En la práctica, según la versión de la Cámara empresaria, la situación reviste una gravedad particular en el Puerto de Bahía Blanca, porque, en dicho complejo portuario, “delegados gremiales comunicaron a las empresas terminales la decisión de negarse a realizar horas extraordinarias y de impedir el reemplazo o derivación de personal entre sectores”.
“Aunque la realización de horas extra es opcional por ley, en la operativa agroexportadora constituye una práctica habitual, continua e indispensable (enmarcada en el régimen 24×365 según el art. 24 del CCT 639/2011) que garantiza la fluidez del comercio exterior y refuerza de manera significativa el salario del trabajador.
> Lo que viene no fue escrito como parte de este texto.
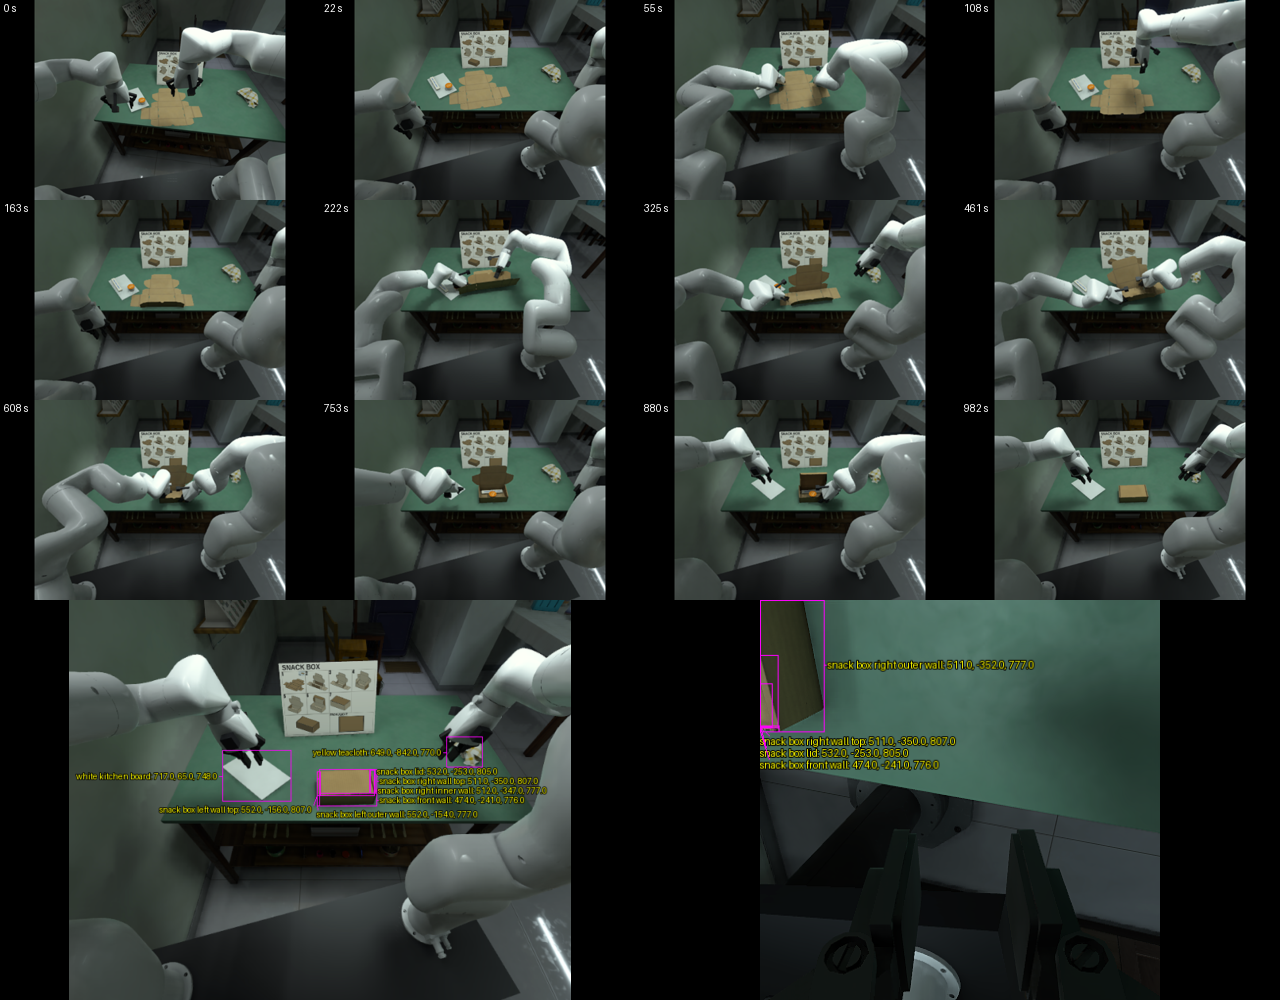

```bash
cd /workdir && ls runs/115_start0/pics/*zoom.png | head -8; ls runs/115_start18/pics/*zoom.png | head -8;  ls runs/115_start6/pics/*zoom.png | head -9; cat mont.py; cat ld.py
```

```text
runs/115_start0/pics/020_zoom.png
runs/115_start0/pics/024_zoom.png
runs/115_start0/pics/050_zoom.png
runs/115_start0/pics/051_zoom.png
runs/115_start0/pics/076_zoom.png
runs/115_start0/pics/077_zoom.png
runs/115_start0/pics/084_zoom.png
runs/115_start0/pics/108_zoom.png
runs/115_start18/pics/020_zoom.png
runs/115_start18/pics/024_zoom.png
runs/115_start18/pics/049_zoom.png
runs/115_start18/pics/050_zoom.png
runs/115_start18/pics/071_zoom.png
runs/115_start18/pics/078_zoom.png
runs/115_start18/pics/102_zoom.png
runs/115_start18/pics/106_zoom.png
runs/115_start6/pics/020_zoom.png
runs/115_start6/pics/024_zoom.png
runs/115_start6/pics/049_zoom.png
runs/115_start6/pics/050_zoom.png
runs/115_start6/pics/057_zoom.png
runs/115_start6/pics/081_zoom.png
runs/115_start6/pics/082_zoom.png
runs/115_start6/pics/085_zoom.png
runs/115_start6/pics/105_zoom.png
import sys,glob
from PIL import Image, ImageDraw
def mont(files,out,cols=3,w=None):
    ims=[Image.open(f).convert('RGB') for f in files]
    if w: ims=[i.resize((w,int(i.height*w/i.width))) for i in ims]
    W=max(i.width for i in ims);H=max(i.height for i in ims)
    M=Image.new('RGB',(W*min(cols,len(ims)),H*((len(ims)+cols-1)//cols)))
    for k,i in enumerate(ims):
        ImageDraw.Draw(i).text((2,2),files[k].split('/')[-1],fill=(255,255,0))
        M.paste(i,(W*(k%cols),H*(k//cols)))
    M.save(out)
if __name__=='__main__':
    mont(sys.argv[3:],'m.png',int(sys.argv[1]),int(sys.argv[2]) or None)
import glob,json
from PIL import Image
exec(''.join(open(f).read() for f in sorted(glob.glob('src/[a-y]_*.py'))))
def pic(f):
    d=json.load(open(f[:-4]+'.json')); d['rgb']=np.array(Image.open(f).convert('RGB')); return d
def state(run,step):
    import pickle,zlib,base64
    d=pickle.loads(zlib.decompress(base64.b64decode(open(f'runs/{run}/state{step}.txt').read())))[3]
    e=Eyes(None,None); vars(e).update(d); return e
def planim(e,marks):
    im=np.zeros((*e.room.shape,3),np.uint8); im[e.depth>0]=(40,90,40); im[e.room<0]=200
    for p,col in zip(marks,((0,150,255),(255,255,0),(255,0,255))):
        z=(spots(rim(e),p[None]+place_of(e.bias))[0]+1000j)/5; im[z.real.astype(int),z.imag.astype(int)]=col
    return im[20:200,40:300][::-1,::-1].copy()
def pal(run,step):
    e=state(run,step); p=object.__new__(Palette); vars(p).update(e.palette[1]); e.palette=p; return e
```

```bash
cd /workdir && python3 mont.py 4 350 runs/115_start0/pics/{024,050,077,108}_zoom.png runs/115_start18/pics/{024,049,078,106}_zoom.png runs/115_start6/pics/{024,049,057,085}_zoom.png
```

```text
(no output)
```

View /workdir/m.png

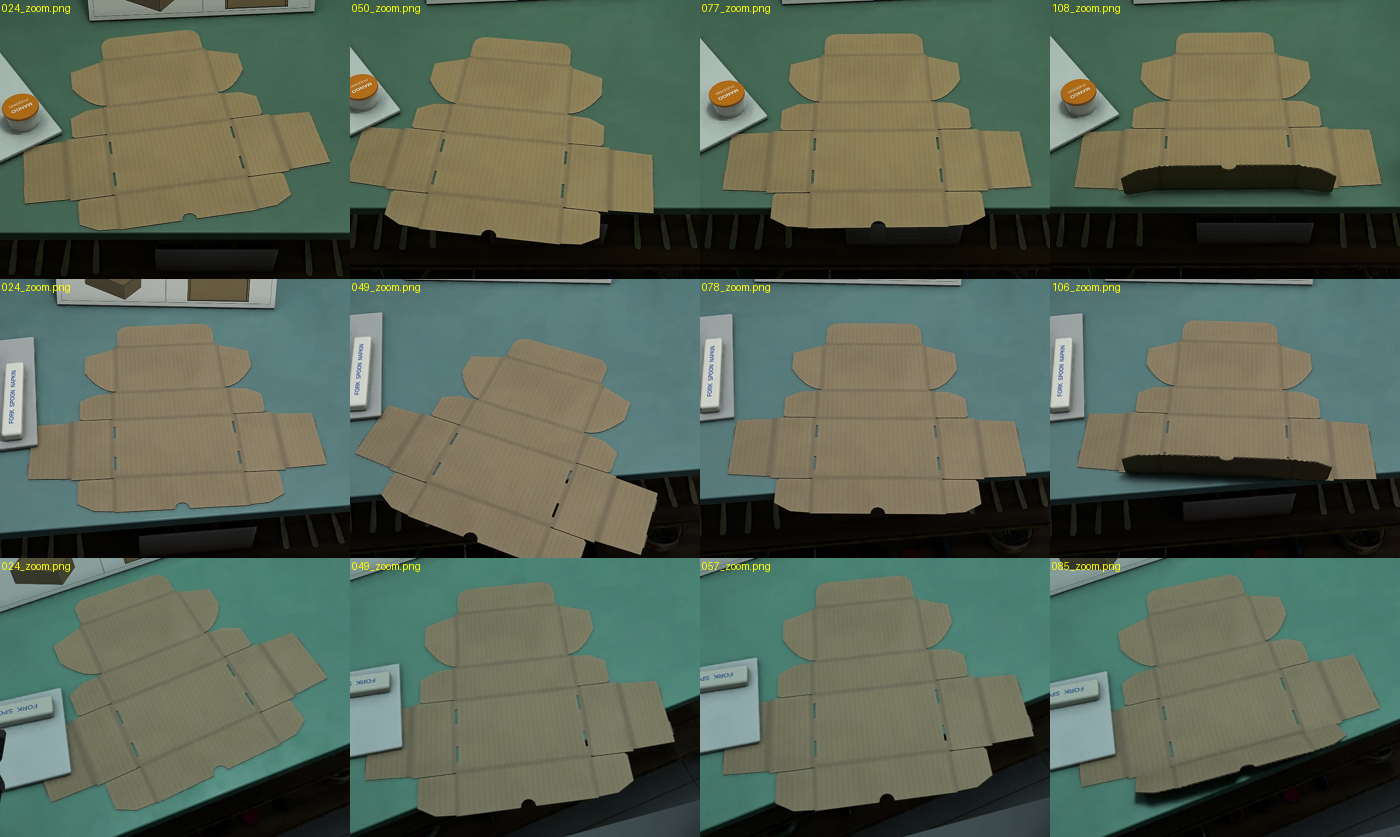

Asimismo, la negativa a cubrir vacantes o adscribir tareas momentáneas entre sectores desarticula la logística de recepción”, interpretó la CPPC.
Y añadió: “Como consecuencia directa de estas medidas encubiertas de fuerza, ya se registran más de 400 camiones varados y gravemente demorados en las inmediaciones del puerto de Bahía Blanca, generando un severo impacto en el transporte terrestre, el flujo agroindustrial y los compromisos de exportación de granos del país”.
La propuesta salarial en los puertos
Además, la CPPC insistió en que su propuesta salarial es superadora incluso de los índices oficiales de inflación.
“Respecto del conflicto salarial, la Cámara reitera que en la mesa formal de negociación previa al dictado de la conciliación obligatoria ha presentado una oferta económica superadora y por encima del Índice de Precios al Consumidor (IPC), (enero-diciembre de 2026) del 31,99%, cifra que supera la inflación anual proyectada por el Gobierno Nacional y los organismos técnicos (30,20%) y el otorgamiento de una suma extraordinaria (equivalente a $359.095 para la 3ª categoría y proporcional para las restantes), ofreciendo su cancelación acelerada en tan solo dos cuotas consecutivas a partir de agosto”, repasó la entidad.
En ese sentido, se quejó de que “a pesar del esfuerzo del sector privado por resguardar el poder adquisitivo de los trabajadores frente a la inflación, la entidad gremial ha optado por desatender la intimación oficial a prestar servicios en forma normal y habitual”.
Desde el gremio no emitieron opinión en esta oportunidad.
Hace una semana, cuando se dictó la conciliación, subrayó que “el reclamo sigue intacto”, porque “lo que perdimos en mayo, junio, julio y agosto no está saldado, y la actividad sigue en niveles récord”.
“Vamos a esta instancia con la misma firmeza de siempre. Si al cabo de los 15 días la Cámara no recompone, la medida vuelve a estar sobre la mesa”, completó Urgara.